Responding to a push from Texas’ own Ben Downs of Bryan Broadcasting, the FCC is slated this Friday to consider the adoption of a proposed rulemaking effort to allow AM stations to voluntarily convert to an all-digital operation. If they run with it, comments and reply comments will be due 60 days and 90 days, respectively, after the notice is published in the Federal Register.

Among the questions the FCC would likely ask cover everything from technical and operational considerations to programming aspects. But attorney David Oxenford, who did the legal work on Downs’ petition, notes that the draft NPRM suggests the commission “recognizes some of the potential benefits of the all-digital operation and identifies some of the likely early adaptors of any such technology” – beginning with AM stations that have an FM translator.

Such operations could continue to provide programming even to listeners without an AM Digital radio. And Downs himself notes that those who do have digital radios would continue to be served.

“We need to remember that this All-Digital mode is fully compatible with every HD radio that’s been sold since day 1,” he said. “It was baked into the HD Radio standard from the start.”

Downs characterizes all-digital as a means of letting AM stations compete in the music arena with any mainstream format.

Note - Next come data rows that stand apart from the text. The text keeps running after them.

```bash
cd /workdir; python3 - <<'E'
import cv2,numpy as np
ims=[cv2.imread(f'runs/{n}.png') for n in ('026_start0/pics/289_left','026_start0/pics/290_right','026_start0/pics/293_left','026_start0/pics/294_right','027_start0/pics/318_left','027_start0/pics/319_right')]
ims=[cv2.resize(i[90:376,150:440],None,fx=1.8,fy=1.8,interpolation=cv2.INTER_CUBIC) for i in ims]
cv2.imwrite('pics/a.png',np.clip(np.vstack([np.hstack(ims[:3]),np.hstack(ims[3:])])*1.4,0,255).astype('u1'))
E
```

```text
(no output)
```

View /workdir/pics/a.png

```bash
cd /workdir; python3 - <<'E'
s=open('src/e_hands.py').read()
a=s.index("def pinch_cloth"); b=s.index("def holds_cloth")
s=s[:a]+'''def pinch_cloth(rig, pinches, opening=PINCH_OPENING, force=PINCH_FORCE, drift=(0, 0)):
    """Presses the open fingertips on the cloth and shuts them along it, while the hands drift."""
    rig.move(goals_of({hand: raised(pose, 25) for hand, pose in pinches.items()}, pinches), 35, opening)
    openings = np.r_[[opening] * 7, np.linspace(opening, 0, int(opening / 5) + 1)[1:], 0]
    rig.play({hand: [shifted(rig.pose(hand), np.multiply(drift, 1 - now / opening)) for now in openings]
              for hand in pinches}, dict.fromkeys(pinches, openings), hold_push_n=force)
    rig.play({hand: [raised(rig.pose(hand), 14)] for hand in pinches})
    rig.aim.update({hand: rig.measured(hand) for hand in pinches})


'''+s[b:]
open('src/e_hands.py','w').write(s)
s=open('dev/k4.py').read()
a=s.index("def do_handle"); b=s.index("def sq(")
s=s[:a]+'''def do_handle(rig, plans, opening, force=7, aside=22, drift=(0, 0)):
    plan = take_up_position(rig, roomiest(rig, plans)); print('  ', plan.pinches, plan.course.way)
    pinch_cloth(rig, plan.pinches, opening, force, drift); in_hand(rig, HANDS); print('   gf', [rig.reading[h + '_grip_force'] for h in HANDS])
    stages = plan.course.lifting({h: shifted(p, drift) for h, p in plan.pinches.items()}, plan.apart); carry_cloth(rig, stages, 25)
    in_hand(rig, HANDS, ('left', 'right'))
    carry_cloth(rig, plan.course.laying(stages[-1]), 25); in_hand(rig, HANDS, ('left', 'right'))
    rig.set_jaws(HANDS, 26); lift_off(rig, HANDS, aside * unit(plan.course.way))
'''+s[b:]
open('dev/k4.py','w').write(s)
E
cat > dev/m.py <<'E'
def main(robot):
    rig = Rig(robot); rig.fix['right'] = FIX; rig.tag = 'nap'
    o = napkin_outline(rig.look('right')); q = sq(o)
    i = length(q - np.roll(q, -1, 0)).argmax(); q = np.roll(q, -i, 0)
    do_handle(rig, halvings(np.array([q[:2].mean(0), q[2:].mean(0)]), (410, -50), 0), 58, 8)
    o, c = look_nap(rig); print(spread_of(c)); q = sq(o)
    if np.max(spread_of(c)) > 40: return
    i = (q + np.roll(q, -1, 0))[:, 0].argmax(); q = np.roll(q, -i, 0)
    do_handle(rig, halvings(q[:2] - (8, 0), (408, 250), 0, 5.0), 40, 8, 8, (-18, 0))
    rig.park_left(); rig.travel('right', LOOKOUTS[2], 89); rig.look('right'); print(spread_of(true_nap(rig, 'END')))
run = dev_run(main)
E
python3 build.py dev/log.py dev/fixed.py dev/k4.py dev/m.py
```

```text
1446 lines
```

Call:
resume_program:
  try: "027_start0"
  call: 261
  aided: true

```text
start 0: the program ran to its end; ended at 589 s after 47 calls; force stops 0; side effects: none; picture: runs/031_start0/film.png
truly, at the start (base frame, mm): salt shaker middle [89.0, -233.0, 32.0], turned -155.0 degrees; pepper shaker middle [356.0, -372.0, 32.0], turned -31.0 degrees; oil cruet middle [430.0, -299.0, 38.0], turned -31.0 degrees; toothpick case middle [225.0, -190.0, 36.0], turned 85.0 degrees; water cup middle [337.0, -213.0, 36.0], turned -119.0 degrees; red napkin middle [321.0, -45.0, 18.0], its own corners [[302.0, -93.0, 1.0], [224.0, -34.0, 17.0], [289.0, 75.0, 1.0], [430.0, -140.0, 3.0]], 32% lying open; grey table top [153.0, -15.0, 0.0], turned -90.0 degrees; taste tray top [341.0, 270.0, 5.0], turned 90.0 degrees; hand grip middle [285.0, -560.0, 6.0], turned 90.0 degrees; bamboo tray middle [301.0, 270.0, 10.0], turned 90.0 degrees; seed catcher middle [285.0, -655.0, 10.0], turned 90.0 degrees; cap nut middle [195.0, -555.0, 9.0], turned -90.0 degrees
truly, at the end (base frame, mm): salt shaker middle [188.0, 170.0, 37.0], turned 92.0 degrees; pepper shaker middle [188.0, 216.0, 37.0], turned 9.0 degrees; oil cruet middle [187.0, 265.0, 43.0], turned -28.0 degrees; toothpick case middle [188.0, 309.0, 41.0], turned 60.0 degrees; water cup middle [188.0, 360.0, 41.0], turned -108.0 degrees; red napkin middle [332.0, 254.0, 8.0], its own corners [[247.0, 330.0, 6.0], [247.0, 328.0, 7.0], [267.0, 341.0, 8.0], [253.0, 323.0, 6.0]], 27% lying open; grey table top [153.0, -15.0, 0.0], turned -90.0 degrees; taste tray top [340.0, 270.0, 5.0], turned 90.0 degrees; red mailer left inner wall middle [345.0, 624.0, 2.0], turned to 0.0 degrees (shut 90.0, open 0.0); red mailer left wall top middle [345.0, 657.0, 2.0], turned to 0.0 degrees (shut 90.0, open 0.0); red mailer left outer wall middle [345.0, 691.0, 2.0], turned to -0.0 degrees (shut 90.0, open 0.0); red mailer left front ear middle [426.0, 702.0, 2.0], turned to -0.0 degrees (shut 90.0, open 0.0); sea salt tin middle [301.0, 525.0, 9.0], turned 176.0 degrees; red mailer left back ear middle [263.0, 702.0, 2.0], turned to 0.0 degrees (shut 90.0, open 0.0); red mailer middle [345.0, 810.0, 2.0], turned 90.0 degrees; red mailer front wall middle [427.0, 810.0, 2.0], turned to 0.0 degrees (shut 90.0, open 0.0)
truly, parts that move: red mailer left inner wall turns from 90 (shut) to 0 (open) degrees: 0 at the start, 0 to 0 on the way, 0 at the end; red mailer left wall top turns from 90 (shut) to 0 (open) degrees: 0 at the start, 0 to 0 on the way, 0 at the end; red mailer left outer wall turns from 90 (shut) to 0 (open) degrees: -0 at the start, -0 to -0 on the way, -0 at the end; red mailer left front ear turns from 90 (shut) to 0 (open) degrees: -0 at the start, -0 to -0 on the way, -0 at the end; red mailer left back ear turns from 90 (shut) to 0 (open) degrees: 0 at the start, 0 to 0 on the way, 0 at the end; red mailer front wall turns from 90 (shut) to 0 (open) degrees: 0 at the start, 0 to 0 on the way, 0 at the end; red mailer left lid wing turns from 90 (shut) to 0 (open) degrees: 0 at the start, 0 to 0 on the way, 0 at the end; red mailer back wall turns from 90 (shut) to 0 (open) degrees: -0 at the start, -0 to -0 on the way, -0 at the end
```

“Imagine competing against a CHR FM with an analog, mono, AM signal. It wouldn’t be competitive, but with the MA3mode, it would have audio parity,” he said.

Downs expresses concerns that some questions included in the draft NPRM reflect the industry “may let perfect become the enemy of good” and that while “there are things that could be done better in MA3, it’s software and can be adjusted with the passage of time.”

Referencing a broadcast engineer for a major Radio group, Downs frames it as an option to consider.

“Do you take a chance with the 30 percent penetration of HD radios that exist in cars on the road today? Or the less than 10 percent of listeners who will listen to music on AM?

“Every day there are more and more AM HD receivers sold. Can we say the same about new AM listeners? I doubt it.”

Rather, Downs proposes that using the all-digital mode is a solution that just might be able to bring new listeners back to AM.